Citing George Orwell's classic novel "1984," Mr. McAlvany reminds us:
"Privacy is a major element of freedom, without which people and nations
cannot remain free. Today, we have dozens of privacy-destroying systems
being put in place by governments all over the world. They include video
camera surveillance in public places; electronic eavesdropping on
computers, phones and faxes; dozens of computerized files on each adult
American - compiled from credit card, banking, and tax records; physical
surveillance of homes, in whole areas via satellite, helicopters, and other
aircraft; the growing use of Social Security numbers to extract all kinds
of information on Americans from business, banking, and government data
cases; photo IDs required at airports; and the push by the Clinton
Administration for a computerized (smart card) national identification card
for all U.S. citizens.
"But the greatest privacy-destroying system of all, one which would have
made Big Brother's, Adolf Hitler's, Mao's, Lenin's or Stalin's mouths water
is the elimination of cash and the forcing of all citizens into the
computerized banking system for (start ital)all(end ital) transactions.

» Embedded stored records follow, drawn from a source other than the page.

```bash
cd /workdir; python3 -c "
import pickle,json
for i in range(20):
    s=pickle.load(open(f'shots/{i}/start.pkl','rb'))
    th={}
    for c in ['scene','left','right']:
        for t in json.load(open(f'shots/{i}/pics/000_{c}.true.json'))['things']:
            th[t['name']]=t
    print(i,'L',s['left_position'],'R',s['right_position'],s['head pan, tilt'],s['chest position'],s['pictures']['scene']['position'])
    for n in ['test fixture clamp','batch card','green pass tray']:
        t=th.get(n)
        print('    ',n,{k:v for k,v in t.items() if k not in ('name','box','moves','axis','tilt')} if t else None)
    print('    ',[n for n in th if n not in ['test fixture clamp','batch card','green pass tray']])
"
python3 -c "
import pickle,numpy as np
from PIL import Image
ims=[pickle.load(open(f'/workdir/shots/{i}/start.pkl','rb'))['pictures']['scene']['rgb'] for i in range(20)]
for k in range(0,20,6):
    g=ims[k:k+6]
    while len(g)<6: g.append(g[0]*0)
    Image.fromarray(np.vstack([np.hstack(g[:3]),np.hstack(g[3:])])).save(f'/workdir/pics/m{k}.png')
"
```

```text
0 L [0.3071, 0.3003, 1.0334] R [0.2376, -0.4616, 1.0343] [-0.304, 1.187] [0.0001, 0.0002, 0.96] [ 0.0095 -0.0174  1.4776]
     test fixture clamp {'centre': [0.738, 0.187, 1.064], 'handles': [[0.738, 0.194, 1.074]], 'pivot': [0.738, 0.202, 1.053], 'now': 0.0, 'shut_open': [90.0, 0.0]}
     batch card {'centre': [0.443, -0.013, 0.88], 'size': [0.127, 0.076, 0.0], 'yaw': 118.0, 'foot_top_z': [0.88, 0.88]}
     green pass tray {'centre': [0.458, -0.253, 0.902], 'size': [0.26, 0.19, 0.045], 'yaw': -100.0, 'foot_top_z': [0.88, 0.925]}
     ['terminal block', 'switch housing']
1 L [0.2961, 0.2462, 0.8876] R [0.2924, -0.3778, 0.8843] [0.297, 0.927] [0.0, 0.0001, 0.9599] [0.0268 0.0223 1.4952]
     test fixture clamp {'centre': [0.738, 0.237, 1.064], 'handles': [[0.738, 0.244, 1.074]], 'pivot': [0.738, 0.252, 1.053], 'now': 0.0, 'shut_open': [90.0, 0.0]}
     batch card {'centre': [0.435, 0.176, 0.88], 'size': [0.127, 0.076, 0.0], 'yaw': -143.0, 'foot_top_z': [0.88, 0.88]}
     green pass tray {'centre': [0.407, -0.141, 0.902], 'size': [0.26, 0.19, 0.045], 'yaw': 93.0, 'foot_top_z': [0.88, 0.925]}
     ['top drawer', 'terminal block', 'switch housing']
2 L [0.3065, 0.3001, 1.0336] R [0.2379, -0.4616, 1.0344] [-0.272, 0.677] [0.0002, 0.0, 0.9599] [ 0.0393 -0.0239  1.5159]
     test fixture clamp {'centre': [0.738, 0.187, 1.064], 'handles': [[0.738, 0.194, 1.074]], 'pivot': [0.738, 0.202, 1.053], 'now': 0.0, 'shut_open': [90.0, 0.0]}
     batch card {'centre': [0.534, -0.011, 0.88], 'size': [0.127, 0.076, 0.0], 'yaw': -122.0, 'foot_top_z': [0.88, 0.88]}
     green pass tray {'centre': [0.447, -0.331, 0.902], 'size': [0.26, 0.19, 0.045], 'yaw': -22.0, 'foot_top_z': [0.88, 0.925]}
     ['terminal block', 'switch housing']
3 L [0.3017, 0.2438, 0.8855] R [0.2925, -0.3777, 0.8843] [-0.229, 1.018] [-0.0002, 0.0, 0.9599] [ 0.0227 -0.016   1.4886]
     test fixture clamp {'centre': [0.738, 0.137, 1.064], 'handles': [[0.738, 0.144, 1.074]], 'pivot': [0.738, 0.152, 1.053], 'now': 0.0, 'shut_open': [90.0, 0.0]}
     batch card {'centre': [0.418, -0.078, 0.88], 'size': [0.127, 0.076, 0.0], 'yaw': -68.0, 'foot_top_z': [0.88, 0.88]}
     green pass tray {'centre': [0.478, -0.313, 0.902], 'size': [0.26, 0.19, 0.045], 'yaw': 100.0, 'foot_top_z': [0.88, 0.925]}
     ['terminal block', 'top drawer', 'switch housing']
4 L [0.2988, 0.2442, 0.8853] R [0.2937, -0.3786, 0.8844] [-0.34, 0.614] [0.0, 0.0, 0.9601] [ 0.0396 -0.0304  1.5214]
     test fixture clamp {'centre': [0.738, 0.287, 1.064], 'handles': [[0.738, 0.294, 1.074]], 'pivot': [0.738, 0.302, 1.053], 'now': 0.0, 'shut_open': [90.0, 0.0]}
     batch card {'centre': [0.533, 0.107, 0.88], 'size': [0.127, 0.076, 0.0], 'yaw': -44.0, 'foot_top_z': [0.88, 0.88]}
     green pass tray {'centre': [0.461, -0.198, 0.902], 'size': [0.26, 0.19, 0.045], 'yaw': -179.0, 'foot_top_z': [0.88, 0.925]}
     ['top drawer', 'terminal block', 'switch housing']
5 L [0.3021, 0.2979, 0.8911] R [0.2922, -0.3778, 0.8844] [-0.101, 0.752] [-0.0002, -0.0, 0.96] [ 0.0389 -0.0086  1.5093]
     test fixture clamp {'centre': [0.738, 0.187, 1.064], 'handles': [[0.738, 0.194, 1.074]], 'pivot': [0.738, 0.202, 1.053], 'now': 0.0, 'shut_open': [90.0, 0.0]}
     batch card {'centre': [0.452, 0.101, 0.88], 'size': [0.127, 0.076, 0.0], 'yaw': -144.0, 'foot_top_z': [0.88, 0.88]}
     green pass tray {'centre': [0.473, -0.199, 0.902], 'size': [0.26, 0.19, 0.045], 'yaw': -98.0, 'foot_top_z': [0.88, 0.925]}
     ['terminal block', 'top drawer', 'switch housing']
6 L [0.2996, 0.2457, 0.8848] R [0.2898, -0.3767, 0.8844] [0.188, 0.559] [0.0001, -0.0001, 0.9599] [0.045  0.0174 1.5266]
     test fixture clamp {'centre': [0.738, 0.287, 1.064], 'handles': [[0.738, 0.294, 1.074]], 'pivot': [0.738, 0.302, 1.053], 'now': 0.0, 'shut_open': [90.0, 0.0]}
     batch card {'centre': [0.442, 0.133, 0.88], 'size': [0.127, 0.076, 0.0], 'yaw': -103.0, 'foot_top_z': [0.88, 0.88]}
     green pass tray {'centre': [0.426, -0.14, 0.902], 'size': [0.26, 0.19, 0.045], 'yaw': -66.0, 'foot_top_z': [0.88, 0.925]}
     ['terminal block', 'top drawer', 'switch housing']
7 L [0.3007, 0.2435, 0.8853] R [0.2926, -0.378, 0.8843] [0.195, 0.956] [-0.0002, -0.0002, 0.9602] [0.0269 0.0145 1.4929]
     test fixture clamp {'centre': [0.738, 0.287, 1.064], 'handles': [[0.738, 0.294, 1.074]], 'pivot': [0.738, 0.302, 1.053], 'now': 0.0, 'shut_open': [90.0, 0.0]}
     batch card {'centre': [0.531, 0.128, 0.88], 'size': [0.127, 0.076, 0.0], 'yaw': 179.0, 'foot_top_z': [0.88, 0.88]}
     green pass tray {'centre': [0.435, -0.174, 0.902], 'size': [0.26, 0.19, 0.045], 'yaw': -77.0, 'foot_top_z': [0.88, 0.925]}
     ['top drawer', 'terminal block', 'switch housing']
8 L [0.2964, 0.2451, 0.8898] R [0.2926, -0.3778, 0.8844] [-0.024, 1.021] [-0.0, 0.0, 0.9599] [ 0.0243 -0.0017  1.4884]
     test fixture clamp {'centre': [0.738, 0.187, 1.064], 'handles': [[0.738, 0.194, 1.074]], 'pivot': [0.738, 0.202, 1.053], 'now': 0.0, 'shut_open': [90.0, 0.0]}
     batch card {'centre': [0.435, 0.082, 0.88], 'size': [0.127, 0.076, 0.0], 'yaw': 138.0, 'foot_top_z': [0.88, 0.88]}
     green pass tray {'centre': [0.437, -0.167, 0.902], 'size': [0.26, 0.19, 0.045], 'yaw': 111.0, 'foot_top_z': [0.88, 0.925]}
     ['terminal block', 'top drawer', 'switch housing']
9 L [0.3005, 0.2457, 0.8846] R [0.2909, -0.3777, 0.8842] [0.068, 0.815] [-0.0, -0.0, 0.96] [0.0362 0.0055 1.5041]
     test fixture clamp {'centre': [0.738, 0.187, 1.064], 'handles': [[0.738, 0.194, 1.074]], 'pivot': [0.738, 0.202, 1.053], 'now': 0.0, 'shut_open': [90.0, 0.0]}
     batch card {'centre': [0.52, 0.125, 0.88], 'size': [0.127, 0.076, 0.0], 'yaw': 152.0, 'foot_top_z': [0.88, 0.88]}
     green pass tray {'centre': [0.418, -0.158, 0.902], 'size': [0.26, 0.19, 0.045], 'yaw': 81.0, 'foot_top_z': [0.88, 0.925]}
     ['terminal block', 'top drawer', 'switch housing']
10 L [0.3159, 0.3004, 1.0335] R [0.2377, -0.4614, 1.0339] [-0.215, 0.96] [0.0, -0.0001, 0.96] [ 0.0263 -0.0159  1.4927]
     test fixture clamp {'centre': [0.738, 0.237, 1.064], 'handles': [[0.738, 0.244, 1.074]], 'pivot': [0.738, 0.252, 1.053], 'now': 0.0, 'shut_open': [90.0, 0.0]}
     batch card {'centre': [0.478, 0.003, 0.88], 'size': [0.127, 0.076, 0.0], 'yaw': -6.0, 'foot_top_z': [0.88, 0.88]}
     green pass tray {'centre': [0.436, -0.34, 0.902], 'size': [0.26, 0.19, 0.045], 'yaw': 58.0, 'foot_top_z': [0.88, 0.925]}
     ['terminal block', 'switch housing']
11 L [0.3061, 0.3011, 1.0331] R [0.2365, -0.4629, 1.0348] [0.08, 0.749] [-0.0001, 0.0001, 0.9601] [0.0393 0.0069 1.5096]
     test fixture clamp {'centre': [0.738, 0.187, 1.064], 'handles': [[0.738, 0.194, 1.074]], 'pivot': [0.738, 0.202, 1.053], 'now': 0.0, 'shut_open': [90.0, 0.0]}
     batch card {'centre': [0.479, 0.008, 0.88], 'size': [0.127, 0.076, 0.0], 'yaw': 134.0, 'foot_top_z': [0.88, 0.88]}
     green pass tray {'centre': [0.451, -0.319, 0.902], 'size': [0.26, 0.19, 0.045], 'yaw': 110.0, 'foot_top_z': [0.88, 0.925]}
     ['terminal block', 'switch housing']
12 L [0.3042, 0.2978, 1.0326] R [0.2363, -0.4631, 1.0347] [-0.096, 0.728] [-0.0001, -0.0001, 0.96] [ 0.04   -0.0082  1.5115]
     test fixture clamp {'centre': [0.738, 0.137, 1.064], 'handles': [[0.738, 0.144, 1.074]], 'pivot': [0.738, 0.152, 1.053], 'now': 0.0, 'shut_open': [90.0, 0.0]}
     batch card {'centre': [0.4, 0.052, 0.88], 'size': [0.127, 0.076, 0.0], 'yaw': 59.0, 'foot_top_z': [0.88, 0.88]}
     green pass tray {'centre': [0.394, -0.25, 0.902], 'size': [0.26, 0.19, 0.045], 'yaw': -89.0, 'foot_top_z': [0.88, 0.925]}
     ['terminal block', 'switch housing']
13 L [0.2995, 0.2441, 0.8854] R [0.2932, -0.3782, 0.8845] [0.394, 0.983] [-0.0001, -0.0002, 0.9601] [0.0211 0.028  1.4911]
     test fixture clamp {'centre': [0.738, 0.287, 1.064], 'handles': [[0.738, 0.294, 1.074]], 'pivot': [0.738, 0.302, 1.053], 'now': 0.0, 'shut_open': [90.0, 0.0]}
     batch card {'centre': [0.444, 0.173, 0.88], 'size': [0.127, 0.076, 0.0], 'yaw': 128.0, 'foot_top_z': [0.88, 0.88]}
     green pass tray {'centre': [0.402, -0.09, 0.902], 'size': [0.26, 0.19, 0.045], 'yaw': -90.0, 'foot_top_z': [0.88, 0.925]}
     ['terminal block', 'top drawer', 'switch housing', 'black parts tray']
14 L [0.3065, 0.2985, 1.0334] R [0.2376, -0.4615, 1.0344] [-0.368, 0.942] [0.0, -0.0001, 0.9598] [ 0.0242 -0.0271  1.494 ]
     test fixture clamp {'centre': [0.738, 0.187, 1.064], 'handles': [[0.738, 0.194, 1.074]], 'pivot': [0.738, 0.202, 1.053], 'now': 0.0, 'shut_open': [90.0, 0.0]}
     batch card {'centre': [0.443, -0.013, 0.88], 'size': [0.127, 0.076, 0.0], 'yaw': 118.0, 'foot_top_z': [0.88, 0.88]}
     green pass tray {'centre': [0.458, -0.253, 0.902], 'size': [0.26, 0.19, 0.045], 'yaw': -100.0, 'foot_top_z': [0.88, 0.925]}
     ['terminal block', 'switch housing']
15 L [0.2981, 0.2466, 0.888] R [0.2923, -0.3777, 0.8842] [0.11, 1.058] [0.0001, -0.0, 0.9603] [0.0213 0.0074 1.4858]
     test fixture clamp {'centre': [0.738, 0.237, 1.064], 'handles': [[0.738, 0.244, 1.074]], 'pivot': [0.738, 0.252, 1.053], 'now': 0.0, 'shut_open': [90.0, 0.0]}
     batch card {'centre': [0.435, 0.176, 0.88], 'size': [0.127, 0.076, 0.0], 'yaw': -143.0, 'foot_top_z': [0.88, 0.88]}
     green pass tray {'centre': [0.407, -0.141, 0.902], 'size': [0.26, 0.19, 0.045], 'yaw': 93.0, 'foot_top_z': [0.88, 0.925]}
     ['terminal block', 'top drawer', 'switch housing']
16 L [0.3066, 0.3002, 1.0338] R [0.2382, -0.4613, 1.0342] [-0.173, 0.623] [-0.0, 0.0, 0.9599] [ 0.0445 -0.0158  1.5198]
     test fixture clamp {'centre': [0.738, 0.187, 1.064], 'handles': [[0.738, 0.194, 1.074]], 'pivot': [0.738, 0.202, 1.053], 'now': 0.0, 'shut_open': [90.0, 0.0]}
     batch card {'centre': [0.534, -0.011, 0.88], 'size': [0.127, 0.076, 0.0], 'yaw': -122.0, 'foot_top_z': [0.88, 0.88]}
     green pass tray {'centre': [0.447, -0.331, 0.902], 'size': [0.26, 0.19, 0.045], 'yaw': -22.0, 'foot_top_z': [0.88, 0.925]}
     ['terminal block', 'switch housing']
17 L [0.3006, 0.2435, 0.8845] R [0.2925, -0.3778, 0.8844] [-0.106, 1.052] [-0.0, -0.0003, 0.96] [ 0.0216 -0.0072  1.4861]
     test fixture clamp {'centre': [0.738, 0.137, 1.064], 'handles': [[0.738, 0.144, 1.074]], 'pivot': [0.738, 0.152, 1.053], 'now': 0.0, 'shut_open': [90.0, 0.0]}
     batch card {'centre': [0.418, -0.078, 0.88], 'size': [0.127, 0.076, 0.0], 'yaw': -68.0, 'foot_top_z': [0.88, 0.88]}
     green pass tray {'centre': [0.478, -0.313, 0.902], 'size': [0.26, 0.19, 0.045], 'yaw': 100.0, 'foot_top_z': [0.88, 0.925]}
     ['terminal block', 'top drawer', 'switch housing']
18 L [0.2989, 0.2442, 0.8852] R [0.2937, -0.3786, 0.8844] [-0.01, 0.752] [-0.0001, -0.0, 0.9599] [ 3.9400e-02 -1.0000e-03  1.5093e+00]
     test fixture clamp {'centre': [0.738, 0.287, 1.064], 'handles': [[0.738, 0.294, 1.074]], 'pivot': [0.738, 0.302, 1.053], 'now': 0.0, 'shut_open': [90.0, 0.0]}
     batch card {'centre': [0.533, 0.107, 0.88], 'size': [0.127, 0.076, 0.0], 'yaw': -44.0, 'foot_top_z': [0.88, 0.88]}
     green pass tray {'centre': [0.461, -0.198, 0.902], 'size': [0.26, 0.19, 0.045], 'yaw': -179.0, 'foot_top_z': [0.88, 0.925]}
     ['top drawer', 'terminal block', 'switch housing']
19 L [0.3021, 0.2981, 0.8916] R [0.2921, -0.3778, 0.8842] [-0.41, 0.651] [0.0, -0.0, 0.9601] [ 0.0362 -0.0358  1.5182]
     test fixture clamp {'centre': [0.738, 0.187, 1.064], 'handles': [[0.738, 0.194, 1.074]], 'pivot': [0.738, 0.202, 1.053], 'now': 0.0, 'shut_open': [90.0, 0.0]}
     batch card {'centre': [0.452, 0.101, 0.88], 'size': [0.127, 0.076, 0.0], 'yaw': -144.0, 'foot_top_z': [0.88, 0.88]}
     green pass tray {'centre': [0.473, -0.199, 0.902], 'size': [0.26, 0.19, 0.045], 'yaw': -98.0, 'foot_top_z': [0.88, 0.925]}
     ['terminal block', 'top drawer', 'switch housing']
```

Ultimately these transactions can be monitored, recorded, profiled, and
used in 'people control.' If all of your personal transactions can be so
tracked, a socialist government bent on identifying, profiling and
controlling its 'politically incorrect' citizens or 'religious fanatics' or
Bible-believing Christians; gun owners; critics of the government; non-tax
compliers, can easily scrutinize and build a profile on such individuals.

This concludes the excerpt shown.